A bacterium in New Jersey's acidic soils could destroy per- and polyfluoroalkyl substances, or PFAs. Delaware's hot spots are southeast of the New Castle airport and west of Dover AFB toward the St. Jones River.
It’s not quite the creature from the black lagoon. But it’s close.
Researchers at Princeton University have discovered that a bacterium found in New Jersey’s acidic soils has the potential to destroy per- and polyfluoroalkyl substances, or PFAs. The toxic, man-made chemicals are the culprits behind an increasing number of drinking water crises across the United States, including widespread contamination in southeast Pennsylvania and at several sites across New Jersey.

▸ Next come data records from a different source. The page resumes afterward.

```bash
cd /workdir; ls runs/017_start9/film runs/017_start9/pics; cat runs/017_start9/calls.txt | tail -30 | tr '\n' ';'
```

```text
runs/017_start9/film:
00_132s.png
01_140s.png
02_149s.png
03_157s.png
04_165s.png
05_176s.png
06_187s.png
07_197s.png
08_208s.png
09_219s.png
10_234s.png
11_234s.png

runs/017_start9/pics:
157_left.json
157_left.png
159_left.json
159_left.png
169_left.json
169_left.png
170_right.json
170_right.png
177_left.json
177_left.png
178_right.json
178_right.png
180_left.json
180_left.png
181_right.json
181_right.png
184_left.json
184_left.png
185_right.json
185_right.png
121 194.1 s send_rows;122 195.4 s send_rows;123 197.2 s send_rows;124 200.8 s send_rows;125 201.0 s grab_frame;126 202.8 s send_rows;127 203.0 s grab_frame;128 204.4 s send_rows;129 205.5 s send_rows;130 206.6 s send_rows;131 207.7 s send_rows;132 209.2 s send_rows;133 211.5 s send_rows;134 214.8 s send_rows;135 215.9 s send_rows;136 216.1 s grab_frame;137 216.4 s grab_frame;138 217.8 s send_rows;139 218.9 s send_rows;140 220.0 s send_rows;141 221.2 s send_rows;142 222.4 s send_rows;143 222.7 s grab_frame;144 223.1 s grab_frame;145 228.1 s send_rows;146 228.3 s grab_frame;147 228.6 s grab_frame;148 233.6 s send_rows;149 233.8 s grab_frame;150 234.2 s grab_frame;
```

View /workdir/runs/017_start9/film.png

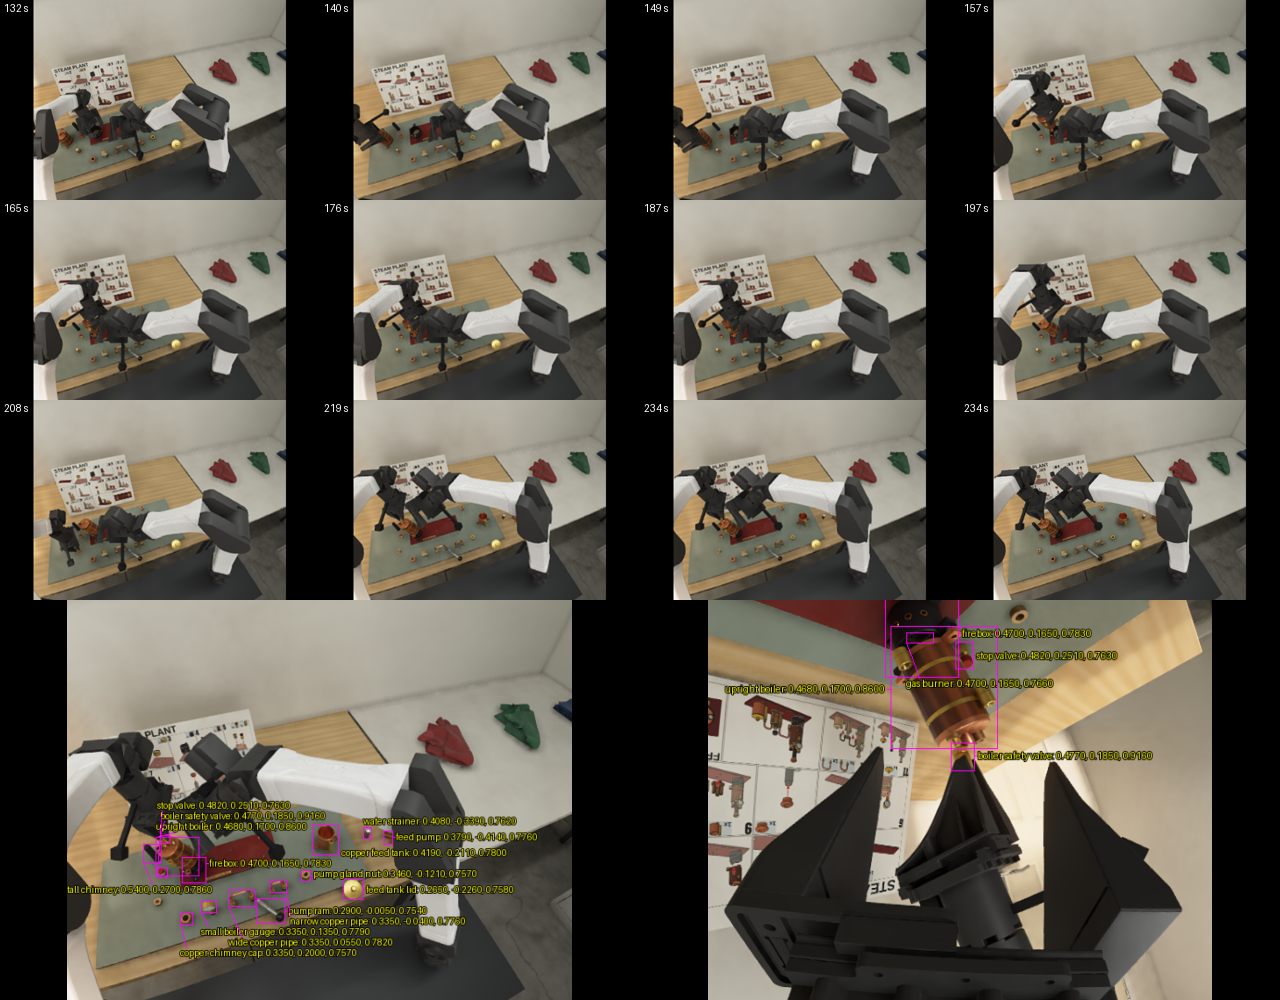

One of the biggest problems with PFAs is that the chemicals are built on a carbon-fluorine bond, one of the strongest in chemistry. It makes the chemicals nearly indestructible, with no known natural processes that can completely break them down.
“They have been viewed typically as non-biodegradable,” said Peter Jaffé, a professor of civil and environmental engineering at Princeton.
Enter “acidimicrobium strain A6,” which the less scientifically inclined can just call “A6.” In 2005, Jaffé was studying wetlands in the Assunpink Wildlife Management Area, 12 miles east of Trenton in Upper Freehold, Monmouth County, when he came across the bacterium. It was doing unusual things — living off ammonium and iron — and Jaffé was curious.
“It had some genes for enzymes that looked intriguing,” Jaffé said, as only an environmental scientist could.
By 2018, Jaffé and his team had isolated A6 in the lab and further studied it. The bacterium had qualities similar to microbes that are known to break down other harmful chemicals, such as trichloroethyelene. But what would A6 do to a stronger compound?
“Given the interest in PFAS, we said, ‘Let’s try it,’” Jaffé said.
The results, which Jaffé and research associate Shan Huang published this month in Environmental Science & Technology, are eye-catching. After adding the PFAs chemical perfluorooctanoic acid (PFOA) to hundreds of vials containing A6, and letting them sit for various periods of time, Jaffé observed the bacterium removed as much as 60% of the chemical.
What’s more, his team was able to ascertain that the microbe wasn’t just breaking PFOA down to “smaller” PFAs that still contained the carbon-fluorine bond, which is a concern for other known treatment methods. A6 was actually breaking the bond and creating free-floating fluorides.
They ultimately looked at 20 different kinds of PFAs structures, and found that none escaped A6′s appetite.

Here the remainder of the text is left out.